Tudor was with Strickler and Henderson after Whitlock was murdered and she testified that she overheard them talking about "it" and using a "rock crusher" on it.

"Were they making a sick joke about a rock crusher or did they say the rock crushed her?" Ervin asked the jury.

He also said, "That's a terrible way to refer to somebody, as `it,' but that's what they were doing."

Ervin showed the jury before and after photographs of Whitlock. In one, she was smiling. The other graphically pictured the fatal head injuries she sustained - blows, he said, that came from the rock dropped on her head by one person while the other person held Whitlock down to the ground.

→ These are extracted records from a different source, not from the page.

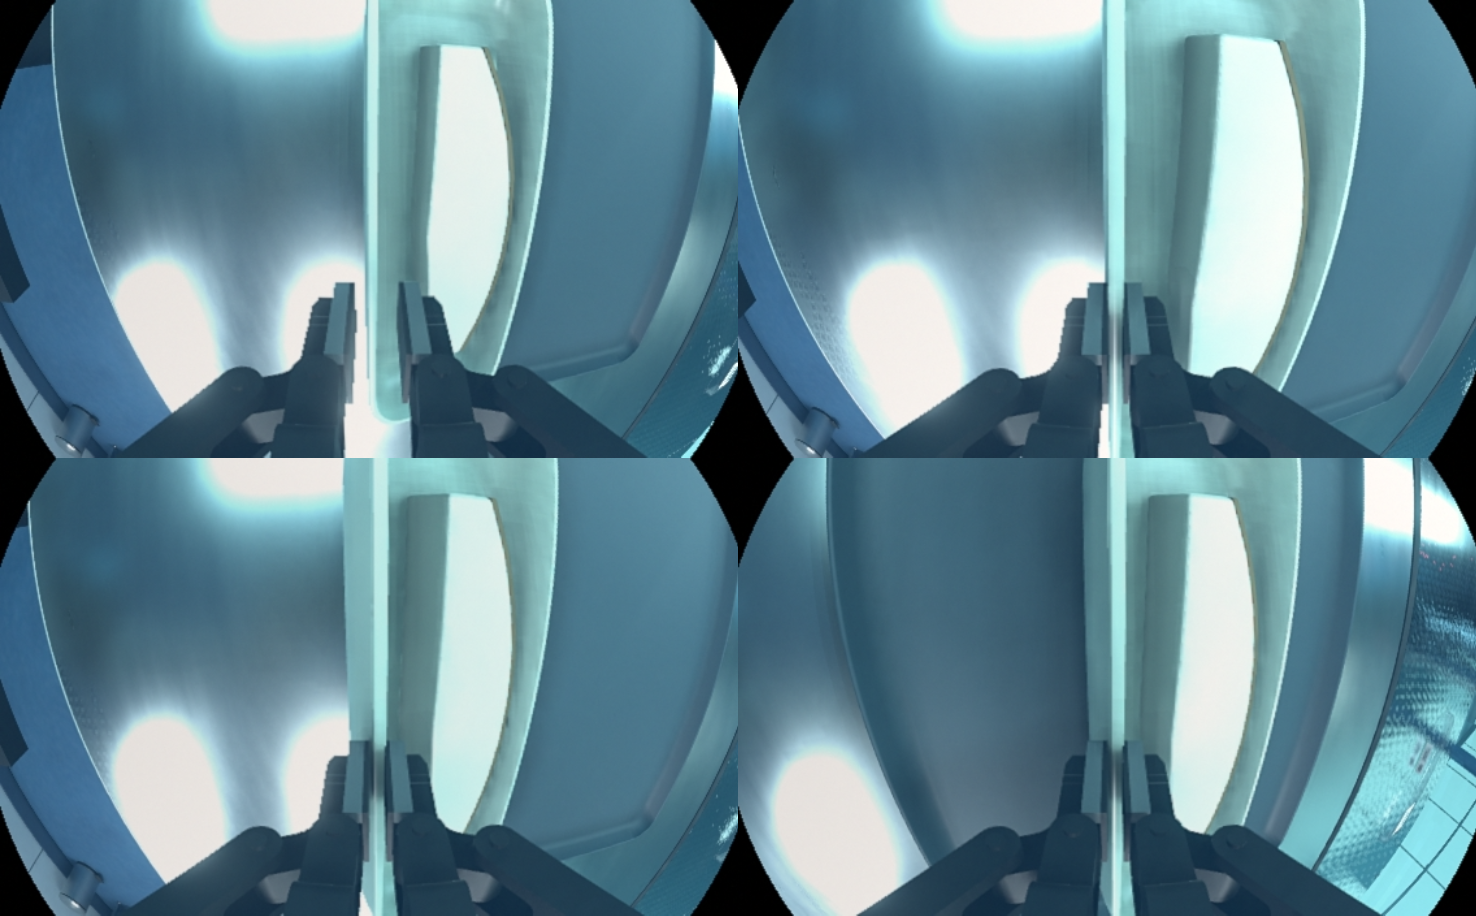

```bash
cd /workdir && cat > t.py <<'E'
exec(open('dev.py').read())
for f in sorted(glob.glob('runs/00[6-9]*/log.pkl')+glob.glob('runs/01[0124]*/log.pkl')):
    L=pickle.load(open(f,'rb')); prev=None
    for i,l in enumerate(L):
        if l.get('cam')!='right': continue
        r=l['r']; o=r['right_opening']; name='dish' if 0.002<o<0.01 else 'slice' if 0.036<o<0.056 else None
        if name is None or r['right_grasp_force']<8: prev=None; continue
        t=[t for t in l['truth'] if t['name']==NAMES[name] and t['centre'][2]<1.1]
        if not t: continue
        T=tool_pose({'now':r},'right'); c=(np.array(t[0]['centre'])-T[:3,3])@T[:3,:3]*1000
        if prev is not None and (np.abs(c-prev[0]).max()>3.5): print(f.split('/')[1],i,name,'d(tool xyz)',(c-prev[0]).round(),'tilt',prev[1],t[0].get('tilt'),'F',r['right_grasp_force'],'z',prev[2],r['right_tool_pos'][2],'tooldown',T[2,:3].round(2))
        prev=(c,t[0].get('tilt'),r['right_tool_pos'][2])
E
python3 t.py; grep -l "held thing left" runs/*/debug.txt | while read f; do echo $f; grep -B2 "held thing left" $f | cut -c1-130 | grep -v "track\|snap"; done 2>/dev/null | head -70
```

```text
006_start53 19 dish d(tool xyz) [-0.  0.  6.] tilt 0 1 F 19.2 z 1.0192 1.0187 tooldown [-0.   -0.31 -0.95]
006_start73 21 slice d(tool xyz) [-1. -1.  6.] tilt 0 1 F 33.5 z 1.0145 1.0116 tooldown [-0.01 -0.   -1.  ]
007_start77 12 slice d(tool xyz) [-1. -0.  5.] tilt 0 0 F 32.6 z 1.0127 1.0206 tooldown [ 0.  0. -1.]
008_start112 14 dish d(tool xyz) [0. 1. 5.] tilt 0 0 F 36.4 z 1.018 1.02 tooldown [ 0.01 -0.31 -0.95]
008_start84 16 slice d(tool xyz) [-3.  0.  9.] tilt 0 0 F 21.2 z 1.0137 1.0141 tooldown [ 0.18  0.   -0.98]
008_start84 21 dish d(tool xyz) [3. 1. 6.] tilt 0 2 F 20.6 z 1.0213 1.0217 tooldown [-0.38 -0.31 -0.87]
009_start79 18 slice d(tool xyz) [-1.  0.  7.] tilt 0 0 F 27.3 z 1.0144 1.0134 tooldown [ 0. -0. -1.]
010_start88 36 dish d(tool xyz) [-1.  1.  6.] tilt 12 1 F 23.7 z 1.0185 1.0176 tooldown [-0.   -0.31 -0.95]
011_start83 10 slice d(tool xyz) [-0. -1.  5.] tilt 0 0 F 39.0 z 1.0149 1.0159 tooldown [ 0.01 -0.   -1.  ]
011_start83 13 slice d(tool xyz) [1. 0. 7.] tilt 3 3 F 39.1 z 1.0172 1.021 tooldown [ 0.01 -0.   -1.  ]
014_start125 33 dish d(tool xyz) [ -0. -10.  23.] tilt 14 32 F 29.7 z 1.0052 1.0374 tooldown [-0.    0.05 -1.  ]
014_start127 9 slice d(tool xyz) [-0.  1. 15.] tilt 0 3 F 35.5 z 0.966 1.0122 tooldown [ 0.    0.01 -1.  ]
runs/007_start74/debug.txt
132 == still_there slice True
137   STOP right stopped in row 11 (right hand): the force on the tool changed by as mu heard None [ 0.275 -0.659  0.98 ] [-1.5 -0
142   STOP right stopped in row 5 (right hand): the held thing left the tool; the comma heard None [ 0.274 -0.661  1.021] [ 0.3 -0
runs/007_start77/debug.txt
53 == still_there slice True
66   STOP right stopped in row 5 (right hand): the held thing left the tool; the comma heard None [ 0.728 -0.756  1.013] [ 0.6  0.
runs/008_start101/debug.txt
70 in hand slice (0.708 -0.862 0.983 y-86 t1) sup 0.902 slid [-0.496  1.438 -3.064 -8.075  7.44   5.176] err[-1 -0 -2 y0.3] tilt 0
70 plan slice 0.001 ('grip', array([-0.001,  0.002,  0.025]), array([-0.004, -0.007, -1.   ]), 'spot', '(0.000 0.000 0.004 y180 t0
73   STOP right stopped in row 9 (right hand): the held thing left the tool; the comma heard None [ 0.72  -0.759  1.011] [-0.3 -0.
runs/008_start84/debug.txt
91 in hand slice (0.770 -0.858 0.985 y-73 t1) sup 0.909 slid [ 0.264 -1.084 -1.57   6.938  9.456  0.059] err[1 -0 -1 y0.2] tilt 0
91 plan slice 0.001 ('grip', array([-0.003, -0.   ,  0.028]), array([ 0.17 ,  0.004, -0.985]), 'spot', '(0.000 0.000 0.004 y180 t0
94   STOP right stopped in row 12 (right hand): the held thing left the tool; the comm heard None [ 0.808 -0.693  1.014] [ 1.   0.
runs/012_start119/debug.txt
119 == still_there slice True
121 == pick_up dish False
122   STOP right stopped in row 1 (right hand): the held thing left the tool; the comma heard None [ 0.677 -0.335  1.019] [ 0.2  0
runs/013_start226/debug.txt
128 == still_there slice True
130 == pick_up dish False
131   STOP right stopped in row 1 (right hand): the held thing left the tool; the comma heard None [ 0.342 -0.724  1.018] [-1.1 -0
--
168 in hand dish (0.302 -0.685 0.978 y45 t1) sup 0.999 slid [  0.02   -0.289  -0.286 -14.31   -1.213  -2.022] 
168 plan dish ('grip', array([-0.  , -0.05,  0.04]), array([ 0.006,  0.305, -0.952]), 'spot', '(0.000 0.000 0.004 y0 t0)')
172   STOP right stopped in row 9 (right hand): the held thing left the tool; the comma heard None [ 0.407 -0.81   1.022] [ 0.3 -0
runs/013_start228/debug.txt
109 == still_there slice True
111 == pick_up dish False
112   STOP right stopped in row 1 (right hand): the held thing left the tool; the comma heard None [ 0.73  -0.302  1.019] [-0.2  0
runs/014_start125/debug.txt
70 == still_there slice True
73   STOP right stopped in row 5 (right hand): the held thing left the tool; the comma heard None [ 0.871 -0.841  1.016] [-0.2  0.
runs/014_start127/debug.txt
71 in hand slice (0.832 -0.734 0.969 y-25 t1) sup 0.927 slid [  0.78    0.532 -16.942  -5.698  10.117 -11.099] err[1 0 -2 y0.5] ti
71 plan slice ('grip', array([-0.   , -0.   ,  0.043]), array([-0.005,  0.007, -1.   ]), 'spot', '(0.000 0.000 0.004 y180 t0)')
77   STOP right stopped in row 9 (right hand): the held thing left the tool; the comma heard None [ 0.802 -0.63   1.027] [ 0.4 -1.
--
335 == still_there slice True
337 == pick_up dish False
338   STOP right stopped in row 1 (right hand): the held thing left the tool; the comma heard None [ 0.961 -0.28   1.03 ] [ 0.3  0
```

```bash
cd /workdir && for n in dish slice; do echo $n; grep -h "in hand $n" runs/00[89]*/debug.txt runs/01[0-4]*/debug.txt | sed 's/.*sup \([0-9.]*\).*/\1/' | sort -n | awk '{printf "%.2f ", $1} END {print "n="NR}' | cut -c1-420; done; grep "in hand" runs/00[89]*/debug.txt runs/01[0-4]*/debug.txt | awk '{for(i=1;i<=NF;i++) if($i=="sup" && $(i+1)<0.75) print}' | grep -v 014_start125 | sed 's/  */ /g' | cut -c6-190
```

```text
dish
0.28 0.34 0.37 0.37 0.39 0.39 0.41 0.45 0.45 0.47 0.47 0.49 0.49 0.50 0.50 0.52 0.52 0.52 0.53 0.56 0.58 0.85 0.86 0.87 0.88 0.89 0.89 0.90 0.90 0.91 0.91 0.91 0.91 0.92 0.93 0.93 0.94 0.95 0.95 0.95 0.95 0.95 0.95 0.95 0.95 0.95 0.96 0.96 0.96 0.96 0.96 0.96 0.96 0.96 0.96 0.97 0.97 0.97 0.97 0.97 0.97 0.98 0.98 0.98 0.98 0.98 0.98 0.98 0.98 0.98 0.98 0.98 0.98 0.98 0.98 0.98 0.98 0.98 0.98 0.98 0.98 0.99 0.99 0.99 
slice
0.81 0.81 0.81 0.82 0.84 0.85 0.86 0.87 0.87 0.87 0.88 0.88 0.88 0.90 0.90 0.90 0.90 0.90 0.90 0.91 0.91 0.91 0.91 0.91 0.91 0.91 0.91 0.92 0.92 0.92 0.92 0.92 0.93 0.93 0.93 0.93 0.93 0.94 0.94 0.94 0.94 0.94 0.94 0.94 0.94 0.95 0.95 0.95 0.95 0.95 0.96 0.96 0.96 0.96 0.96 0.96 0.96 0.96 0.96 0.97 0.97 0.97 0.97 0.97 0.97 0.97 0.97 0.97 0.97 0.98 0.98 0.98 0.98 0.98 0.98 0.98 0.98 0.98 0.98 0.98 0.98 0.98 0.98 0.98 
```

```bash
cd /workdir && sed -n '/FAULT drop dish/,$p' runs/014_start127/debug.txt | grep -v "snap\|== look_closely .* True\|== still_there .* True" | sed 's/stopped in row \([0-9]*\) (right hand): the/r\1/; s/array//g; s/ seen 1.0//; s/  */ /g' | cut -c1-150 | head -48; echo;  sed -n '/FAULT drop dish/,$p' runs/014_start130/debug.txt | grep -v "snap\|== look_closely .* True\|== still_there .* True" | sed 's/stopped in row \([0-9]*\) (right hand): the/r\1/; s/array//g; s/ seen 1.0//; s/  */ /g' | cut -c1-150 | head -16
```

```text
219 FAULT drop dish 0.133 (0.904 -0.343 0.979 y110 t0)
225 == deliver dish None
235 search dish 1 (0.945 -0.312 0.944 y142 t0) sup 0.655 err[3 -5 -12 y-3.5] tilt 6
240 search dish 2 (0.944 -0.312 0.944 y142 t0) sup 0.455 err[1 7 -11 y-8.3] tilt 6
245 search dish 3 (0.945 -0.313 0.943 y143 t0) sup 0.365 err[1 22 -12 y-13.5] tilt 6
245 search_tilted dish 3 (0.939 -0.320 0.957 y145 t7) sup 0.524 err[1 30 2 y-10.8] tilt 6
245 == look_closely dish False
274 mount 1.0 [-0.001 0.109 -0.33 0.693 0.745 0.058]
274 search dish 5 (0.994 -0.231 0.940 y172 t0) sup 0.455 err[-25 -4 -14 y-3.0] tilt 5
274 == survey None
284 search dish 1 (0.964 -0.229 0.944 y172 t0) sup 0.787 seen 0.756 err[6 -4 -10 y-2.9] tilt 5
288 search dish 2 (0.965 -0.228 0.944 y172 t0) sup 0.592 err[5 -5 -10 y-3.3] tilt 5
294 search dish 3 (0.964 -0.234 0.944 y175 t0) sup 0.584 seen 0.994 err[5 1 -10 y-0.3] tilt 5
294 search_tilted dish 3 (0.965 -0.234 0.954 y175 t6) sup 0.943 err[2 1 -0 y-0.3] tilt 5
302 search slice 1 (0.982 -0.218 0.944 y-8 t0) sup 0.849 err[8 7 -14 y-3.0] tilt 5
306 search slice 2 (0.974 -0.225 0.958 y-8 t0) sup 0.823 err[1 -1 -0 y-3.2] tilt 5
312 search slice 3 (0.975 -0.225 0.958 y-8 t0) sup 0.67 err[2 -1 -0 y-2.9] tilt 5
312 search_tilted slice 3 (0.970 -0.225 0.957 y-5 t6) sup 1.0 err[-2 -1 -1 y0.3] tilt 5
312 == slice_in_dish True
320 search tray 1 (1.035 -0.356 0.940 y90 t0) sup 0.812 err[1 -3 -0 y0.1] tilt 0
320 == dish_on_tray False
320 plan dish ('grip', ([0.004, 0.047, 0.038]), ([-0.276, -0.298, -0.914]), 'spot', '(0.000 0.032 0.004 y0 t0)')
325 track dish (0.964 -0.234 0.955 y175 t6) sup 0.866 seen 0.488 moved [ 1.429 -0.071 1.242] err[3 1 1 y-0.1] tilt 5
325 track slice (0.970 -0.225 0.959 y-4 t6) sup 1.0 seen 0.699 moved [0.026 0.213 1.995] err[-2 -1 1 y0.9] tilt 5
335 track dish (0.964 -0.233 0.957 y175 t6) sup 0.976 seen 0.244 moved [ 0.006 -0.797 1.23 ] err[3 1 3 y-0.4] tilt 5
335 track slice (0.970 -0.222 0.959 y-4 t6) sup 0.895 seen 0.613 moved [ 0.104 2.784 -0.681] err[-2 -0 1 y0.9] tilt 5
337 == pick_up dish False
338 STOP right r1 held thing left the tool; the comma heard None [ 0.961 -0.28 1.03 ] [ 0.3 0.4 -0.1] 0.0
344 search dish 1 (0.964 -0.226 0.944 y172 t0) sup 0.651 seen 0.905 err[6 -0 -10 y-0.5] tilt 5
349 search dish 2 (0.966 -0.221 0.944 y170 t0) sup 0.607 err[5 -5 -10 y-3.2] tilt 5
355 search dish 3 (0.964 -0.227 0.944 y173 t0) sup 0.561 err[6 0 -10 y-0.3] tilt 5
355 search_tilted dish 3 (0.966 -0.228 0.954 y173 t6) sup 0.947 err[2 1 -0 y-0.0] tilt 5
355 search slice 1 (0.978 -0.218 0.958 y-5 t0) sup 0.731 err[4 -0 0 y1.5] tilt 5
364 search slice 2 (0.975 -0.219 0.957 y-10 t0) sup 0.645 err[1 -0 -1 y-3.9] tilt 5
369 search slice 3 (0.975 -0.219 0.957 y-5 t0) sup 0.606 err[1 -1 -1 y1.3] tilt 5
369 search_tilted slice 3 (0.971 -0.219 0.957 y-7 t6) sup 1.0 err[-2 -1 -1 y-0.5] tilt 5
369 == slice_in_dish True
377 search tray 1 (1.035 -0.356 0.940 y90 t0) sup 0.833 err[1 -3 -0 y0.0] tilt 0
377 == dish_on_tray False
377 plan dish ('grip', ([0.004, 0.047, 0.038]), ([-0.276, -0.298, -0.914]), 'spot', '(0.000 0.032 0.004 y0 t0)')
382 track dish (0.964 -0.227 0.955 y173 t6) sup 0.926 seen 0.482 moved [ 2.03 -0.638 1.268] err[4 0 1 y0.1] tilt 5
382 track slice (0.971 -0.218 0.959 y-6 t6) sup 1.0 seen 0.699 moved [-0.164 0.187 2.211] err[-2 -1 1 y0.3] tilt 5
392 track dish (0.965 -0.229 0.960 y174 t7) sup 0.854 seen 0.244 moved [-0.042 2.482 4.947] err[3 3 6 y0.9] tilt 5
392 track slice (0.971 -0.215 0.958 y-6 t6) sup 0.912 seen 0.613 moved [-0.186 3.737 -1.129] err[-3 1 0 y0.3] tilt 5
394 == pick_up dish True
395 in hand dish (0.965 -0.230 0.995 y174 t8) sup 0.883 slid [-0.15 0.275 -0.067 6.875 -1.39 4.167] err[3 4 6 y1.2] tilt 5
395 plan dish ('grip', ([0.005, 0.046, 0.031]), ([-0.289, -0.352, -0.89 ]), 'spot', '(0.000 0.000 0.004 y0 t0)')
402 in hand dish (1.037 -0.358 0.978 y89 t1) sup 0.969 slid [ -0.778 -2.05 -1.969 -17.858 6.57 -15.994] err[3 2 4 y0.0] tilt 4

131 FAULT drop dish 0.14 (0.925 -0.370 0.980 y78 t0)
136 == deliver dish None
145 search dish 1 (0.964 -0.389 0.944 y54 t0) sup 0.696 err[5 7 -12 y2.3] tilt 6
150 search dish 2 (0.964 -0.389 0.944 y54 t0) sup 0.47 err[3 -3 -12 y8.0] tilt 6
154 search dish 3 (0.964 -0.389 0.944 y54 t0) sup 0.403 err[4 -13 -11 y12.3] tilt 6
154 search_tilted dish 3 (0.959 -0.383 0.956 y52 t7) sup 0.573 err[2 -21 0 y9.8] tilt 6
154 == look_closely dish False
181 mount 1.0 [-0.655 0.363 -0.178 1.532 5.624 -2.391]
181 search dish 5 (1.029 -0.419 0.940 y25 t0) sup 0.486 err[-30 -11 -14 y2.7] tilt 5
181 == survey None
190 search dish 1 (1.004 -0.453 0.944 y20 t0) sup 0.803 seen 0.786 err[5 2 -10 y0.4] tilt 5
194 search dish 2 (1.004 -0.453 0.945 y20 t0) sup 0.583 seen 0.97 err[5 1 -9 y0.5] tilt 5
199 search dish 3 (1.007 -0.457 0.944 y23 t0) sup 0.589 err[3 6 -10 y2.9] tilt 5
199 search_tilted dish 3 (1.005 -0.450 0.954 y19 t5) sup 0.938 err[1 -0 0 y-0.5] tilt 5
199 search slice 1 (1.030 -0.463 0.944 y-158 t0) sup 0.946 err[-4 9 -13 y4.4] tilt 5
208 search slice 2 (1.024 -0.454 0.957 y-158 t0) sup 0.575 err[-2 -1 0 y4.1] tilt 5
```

"Take it to the jury room and lift it yourselves," he said. "I submit to you that there's no way one man could have done this crime. This is the case of two men acting jointly to kill her."

He called the killing brutal and senseless.

"For an hour and a half, this woman lived through hell," Ervin told the jurors. "Before that, she was singing. She was a happy young woman."

He said Strickler's actions warranted the death penalty on the capital murder charge and the maximum sentence, life in prison, on both the robbery and abduction charges.

"You are this man's jury, but you are the jury for the Whitlock family, too - her mother and father, her sisters and her friends. This is a case where justice will not be done unless the death penalty is imposed," he said.

Strickler's attorney, public defender William Bobbitt, argued in his closing statement that Strickler didn't deserve death.

He reminded the members of the jury that to impose capital punishment, they must be convinced beyond a reasonable doubt that Strickler was the person who killed Leann Whitlock.

If there was any doubt, then they could convict him only of first-degree murder as an accessory to the slaying. Bobbitt argued that there was no evidence indicating Strickler actually committed the murder.

Bobbitt's final defense witness, Jay Tudor, the estranged husband of Donna Tudor, claimed Strickler never got out of the stolen car the night Whitlock was murdered.

Jay Tudor, who was brought Thursday morning from the Caroline County Jail to testify, said Donna Tudor told him in March that she had been with Strickler and Henderson that night.

But she and Strickler had stayed in the car while Henderson had committed the murder, Jay Tudor testified.

Under cross-examination from Ervin, Jay Tudor went on to testify that Donna Tudor told him Whitlock had picked her up in her car in Staunton.

Then they had driven back to Harrisonburg and had picked up Strickler and Henderson, he said Donna Tudor told him. They drove around for a few days and then Whitlock was taken to the woods and killed, he said.

During his closing argument, Bobbitt admitted that Strickler probably was there. And Strickler probably was involved in the murder in some way, but Bobbitt argued that Ervin failed to place the murder weapon in Strickler's hands.

No fingerprints were found on the rock. No witnesses testified about the murder itself. Only Strickler and Henderson know for sure, and Bobbitt contended it was actually Henderson who dropped the rock on Whitlock's head.

"All of the evidence shows pretty clearly that there was a robbery. There was a kidnapping and there was a murder. But there's no evidence that Tommy Strickler did the killing," Bobbitt said.

Circuit Judge Thomas H. Wood ordered a presentencing report on Strickler before making a decision on whether to follow the jury's sentence.

The report is expected to take a month to prepare. If Wood imposes the death sentence, the ruling automatically will be appealed to the Virginia Supreme Court.